Certes, nous ne sommes pas au niveau cataclysmique d'un Jean-Marie Poiré post-1989, mais Les Sœurs Soleil se présente comme une comédie barjo semblant avoir été confectionné avec une célèbre poudre blanche près de la machine à écrire... ou plutôt des space pancakes comme le montre le film. Plus le film avance, plus le spectateur hallucine en se demandant jusqu'où ça va aller et c'est ce qui rend Les Sœurs Soleil aussi attachant que délirant. On est fixé dès les premières minutes avec Chazel jouant pour une chorale de l'église du coin ; et l'abbé Didier Bénureau filmant sous toutes les coutures Frankie Pain déguisée en panthère, entre deux passages d'Arielle Sémenoff faisant l'autruche.

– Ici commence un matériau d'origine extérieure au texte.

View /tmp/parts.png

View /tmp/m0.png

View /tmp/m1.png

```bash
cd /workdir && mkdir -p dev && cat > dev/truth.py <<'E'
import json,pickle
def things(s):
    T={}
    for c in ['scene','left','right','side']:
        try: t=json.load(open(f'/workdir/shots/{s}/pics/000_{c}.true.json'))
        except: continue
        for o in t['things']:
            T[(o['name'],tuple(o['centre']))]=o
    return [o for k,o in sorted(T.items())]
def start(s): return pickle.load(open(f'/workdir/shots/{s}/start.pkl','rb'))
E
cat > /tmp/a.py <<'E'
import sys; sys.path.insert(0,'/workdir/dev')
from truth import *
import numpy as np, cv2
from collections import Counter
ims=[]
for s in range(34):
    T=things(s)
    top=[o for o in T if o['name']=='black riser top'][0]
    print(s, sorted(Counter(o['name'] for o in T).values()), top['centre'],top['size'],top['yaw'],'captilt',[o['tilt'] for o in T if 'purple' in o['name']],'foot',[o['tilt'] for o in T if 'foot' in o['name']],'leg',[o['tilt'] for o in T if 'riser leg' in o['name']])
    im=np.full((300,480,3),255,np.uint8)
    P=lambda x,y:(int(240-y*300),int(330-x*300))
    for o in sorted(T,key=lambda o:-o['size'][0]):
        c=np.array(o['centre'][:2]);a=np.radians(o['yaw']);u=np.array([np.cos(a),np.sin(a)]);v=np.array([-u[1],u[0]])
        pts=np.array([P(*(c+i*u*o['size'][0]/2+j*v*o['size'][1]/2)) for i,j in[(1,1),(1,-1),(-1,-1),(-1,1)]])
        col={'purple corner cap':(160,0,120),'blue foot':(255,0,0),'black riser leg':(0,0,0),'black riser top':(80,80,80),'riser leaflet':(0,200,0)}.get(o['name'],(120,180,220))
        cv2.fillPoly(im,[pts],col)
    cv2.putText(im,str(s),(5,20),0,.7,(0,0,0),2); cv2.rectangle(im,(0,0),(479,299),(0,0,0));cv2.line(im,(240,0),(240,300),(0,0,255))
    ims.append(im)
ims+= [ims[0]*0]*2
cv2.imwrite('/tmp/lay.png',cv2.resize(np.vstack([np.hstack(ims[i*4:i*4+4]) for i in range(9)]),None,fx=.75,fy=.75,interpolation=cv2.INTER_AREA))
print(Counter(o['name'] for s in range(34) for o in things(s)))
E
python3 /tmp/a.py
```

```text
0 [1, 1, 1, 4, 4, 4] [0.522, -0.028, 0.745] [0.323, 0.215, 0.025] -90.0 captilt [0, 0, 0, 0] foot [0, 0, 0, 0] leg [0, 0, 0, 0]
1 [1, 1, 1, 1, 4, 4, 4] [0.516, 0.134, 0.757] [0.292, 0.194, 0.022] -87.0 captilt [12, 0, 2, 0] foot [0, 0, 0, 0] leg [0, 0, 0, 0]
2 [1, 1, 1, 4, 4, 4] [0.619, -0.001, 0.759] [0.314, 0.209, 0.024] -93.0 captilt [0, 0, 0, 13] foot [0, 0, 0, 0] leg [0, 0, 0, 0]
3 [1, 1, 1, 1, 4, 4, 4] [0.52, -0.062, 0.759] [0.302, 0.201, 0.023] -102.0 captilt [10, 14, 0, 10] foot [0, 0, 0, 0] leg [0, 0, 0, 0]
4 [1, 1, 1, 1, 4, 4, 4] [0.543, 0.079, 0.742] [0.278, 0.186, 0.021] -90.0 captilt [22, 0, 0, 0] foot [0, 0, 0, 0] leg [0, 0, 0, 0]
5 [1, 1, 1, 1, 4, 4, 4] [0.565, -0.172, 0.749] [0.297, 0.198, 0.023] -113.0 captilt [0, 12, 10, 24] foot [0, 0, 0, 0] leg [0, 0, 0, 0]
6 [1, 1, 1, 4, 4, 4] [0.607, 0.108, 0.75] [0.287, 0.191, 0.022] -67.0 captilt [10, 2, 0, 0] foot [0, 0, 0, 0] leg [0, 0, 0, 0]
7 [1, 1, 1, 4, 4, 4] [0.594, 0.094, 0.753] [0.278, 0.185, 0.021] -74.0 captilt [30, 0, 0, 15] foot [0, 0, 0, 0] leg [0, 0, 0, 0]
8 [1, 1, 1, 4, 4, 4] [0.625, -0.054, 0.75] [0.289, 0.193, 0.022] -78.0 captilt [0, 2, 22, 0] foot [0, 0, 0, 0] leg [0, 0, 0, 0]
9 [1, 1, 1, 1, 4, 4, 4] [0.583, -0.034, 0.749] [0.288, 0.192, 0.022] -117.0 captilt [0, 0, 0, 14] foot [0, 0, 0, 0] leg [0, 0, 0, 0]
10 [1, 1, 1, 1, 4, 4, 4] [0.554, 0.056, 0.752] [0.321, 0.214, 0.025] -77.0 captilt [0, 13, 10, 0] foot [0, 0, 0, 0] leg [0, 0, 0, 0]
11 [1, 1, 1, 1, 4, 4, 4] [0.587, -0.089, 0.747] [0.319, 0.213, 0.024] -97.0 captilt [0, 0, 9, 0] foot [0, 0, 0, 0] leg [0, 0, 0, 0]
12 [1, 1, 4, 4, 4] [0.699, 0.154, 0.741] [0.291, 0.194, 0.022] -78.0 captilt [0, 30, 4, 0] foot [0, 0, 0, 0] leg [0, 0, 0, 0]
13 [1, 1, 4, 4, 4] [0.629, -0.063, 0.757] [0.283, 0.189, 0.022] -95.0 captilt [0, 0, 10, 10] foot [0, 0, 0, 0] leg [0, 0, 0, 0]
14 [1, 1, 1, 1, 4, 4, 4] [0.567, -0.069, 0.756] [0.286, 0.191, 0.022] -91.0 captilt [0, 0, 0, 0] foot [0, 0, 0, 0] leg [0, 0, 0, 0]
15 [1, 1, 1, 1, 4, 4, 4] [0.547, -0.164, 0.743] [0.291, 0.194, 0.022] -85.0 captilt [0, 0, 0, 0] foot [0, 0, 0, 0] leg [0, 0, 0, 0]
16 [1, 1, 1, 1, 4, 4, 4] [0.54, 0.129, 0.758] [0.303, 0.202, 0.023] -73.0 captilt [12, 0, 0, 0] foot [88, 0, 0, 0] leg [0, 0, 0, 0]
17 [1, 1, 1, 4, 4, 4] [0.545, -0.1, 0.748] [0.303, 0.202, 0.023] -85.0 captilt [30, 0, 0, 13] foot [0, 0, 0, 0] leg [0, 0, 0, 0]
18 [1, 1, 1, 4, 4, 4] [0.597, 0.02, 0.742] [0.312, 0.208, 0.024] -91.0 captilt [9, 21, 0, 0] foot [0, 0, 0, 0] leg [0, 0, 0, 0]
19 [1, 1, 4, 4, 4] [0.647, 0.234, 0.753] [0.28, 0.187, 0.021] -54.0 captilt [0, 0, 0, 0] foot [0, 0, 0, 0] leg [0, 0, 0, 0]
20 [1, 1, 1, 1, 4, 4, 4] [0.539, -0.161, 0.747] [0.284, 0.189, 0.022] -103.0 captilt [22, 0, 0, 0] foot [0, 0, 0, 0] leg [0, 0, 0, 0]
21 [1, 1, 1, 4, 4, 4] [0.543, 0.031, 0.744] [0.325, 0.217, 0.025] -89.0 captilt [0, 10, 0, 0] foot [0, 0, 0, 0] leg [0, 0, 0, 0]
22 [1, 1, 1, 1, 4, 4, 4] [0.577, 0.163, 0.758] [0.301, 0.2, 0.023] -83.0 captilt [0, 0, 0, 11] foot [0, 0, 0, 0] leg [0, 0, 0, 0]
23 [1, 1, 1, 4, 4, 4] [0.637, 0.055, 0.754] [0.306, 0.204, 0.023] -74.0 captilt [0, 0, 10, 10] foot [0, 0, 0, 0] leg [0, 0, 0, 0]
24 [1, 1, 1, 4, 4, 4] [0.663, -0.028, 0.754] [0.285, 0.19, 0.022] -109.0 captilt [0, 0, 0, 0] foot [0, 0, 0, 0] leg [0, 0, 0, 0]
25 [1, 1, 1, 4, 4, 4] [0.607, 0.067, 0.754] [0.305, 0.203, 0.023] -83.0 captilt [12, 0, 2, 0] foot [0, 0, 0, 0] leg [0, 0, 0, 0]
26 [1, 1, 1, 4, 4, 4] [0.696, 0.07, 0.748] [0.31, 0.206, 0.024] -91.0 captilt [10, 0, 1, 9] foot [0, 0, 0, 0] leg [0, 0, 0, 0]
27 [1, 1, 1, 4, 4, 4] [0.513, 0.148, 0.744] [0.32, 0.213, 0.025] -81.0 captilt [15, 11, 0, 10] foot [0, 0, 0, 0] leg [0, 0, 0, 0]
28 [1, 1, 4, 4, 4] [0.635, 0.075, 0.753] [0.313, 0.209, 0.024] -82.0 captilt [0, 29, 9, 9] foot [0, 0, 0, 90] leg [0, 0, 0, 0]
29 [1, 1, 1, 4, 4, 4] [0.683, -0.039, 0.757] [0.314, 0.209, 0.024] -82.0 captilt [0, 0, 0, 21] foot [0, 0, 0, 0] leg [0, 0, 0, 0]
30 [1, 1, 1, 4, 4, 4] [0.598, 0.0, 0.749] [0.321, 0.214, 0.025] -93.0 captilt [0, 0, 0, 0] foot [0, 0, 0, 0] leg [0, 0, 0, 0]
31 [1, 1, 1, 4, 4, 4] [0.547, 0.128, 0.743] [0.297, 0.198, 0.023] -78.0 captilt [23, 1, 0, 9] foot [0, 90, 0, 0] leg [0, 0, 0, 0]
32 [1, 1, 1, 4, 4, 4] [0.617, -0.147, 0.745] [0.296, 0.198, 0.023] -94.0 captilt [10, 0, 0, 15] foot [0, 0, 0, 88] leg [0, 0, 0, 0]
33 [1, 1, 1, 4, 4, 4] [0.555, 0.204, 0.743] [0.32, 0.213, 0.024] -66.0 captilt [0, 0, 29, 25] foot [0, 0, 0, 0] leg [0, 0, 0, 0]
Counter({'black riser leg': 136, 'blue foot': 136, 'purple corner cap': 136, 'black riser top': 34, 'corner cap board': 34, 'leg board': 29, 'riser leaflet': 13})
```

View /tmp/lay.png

La présence de Clémentine Célarié va amener le chaos dans la famille D'Hachicourt, faisant tomber l'empire du papier-toilette dans une spirale infernale où se côtoient des rock-stars sur le retour, un kangourou, un arnaqueur de haut vol et un patron de maison de disques peu scrupuleux. Sans compter les talents de Chazel pour la pop catholique, ce qui n'est pas sans ravir Eric Levi qui s'apprêtait à casser la baraque avec Era. Mais le plus beau fait d'arme du compositeur reste l'impitoyable Les hommes je les consomme, fameux single du personnage de Célarié. Evidemment, on voit que l'actrice chante la chanson en playback, tant elle n'a absolument pas le même timbre de voix qu'Esther Dobong'Na (sœur de Princesse Erika et choriste de Mylène Farmer sur plusieurs tournées). Mais la chanson est un moment de rigolade à lui tout seul (imaginez une version féminine de Fruits de la passion de Francky Vincent), tout comme la confection du clip dans un supermarché, avec des hommes emballés avec du film alimentaire dans un cadis ; et où Chazel fouette des hommes rajoutés en post-production entre deux melons.
Mais Thierry Lhermitte n'est pas en reste. S'il était amateur du sourire colgate dans La Vengeance d'une blonde (on n'était vraiment pas loin de la marionnette de Sabatier dans Les Guignols de l'info), ici il le perd plus d'une fois, le running gag étant qu'il bousille constamment son bridge, entraînant de superbes défauts de prononciation et des colères ravageuses. Néanmoins, personne n'est préparé à le voir sous drogue, semi à poil, en train de faire le kangourou et envisageant Isabelle Carré comme une femelle kangourou (effet-spécial terrible même pour 1997, mais on dira que c'est l'effet drogue).
La réalisation de Szwarc est peut-être un brin trop classique vu le côté foutraque du scénario, confirmant qu'il était avant tout un bon faiseur. Il est donc rare d'avoir un véritable moment de folie furieuse dans ce qu'il filme, à l'image de Chazel faisant une crise de tétanie au volant de sa voiture filant à plus de 150 km/h ou du passage Kangourou suscité. Chazel et Lhermitte sont parfaits en caricature de couple trop propret, quand Célarié en fait volontairement des caisses en star sur le retour cleptomane. Mentions spéciales à Bernard Farcy parfait en patron prêt à tout pour faire un hit ; Matthew Marsden en travesti à la cool (oui, le mercenaire de John Rambo et Dead Or Alive) ; ou Jean-Michel Tinivelli en animateur radio déguisé en abeille (oui, il y a vraiment un truc avec les animaux dans ce film).
Certains verront Les Sœurs Soleil comme un énorme nanar, voire comme une bouse infâme typique de son époque et on pourra difficilement leur donner tord, tant il faut adhérer au délire. C'est pourtant ce côté foutraque qui rend le film aussi amusant, jouant pleinement sur le côté excessif pour donner lieu à une comédie sous coke qui est comme un bon diesel : une fois lancé, on ne l'arrête plus. Merci pour ce grand moment de rock' n roll Jeannot !
* Voir Mad Movies numéro 293 (février 2016).